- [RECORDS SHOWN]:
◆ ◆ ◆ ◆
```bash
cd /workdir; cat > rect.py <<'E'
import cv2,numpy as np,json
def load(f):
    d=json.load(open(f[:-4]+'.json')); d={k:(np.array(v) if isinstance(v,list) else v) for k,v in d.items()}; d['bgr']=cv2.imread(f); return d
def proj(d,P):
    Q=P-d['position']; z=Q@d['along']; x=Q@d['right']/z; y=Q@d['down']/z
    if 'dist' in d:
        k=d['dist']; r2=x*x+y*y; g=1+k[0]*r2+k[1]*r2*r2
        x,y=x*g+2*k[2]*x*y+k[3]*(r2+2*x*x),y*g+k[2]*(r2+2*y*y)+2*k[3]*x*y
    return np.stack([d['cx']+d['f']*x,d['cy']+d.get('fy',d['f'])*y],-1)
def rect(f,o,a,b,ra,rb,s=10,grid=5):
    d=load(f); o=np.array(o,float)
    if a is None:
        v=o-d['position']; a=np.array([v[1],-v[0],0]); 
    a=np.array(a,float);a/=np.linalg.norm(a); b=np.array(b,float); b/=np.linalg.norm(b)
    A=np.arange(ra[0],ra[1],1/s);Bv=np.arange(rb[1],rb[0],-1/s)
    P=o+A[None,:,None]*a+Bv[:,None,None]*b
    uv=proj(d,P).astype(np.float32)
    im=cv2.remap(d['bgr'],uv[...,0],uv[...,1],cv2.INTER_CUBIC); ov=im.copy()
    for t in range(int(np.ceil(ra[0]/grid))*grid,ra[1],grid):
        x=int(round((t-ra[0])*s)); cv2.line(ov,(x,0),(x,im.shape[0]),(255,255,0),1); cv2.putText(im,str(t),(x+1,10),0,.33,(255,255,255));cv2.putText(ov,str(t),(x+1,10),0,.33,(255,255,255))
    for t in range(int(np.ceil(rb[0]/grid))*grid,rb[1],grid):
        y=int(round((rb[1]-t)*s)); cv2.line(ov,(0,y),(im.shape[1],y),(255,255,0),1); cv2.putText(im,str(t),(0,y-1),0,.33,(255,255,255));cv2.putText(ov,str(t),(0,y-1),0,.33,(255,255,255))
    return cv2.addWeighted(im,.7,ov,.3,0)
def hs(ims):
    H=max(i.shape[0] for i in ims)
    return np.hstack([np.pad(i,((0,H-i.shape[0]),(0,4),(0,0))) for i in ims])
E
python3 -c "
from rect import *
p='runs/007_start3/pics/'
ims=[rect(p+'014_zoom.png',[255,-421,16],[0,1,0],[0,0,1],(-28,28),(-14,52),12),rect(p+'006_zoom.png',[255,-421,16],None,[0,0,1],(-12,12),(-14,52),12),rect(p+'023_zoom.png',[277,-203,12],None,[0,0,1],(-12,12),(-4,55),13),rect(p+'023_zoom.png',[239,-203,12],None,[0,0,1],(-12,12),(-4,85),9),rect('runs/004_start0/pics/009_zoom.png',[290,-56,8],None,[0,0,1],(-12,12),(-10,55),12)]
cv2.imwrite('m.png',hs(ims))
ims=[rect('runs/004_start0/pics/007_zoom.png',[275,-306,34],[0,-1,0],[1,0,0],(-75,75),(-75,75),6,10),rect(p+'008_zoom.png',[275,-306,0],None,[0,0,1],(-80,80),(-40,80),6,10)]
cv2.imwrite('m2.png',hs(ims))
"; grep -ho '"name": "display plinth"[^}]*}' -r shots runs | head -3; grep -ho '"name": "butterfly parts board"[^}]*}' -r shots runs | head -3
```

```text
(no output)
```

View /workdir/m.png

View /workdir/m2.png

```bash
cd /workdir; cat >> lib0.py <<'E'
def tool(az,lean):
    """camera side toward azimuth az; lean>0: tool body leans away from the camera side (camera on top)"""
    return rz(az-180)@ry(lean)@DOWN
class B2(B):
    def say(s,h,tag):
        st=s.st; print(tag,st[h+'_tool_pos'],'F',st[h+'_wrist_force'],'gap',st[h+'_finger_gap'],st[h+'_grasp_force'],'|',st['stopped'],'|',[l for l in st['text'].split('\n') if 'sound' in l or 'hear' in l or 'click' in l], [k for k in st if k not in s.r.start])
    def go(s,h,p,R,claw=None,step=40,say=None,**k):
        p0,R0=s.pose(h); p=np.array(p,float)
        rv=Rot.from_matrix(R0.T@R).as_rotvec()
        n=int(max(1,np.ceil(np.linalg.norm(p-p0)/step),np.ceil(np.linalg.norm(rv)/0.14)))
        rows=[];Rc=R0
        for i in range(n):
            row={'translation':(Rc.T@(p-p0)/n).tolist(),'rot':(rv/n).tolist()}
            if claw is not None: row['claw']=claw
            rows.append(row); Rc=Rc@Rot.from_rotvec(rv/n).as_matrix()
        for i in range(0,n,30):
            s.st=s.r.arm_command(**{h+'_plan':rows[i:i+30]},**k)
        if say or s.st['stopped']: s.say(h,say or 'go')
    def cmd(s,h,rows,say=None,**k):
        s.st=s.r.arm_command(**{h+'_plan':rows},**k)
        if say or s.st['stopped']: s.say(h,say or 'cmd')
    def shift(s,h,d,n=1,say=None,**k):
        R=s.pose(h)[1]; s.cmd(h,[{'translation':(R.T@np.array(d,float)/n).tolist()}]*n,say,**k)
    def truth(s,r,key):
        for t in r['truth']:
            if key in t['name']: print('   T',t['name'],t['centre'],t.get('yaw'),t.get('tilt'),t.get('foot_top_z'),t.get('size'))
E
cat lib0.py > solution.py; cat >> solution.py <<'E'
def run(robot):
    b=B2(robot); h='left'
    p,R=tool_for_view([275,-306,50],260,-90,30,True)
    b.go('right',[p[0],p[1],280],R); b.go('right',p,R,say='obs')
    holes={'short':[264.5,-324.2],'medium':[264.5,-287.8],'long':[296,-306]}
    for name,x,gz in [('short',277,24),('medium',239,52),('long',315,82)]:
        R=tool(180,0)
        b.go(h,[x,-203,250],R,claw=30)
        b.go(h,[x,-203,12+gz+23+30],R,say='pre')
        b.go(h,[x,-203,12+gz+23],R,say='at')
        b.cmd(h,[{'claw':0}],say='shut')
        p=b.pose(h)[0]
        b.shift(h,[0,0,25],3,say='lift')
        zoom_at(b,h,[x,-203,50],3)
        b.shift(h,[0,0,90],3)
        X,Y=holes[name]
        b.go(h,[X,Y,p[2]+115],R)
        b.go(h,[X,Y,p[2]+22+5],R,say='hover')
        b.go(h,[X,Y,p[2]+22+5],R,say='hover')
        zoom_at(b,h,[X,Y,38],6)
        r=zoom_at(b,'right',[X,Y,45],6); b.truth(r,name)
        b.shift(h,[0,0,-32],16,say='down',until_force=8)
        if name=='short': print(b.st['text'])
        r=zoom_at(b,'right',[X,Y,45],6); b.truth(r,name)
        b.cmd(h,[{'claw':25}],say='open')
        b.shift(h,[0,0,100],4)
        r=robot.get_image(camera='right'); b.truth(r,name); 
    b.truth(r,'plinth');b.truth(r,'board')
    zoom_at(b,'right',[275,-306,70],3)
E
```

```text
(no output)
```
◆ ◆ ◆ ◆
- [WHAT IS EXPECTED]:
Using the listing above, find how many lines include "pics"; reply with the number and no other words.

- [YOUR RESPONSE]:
3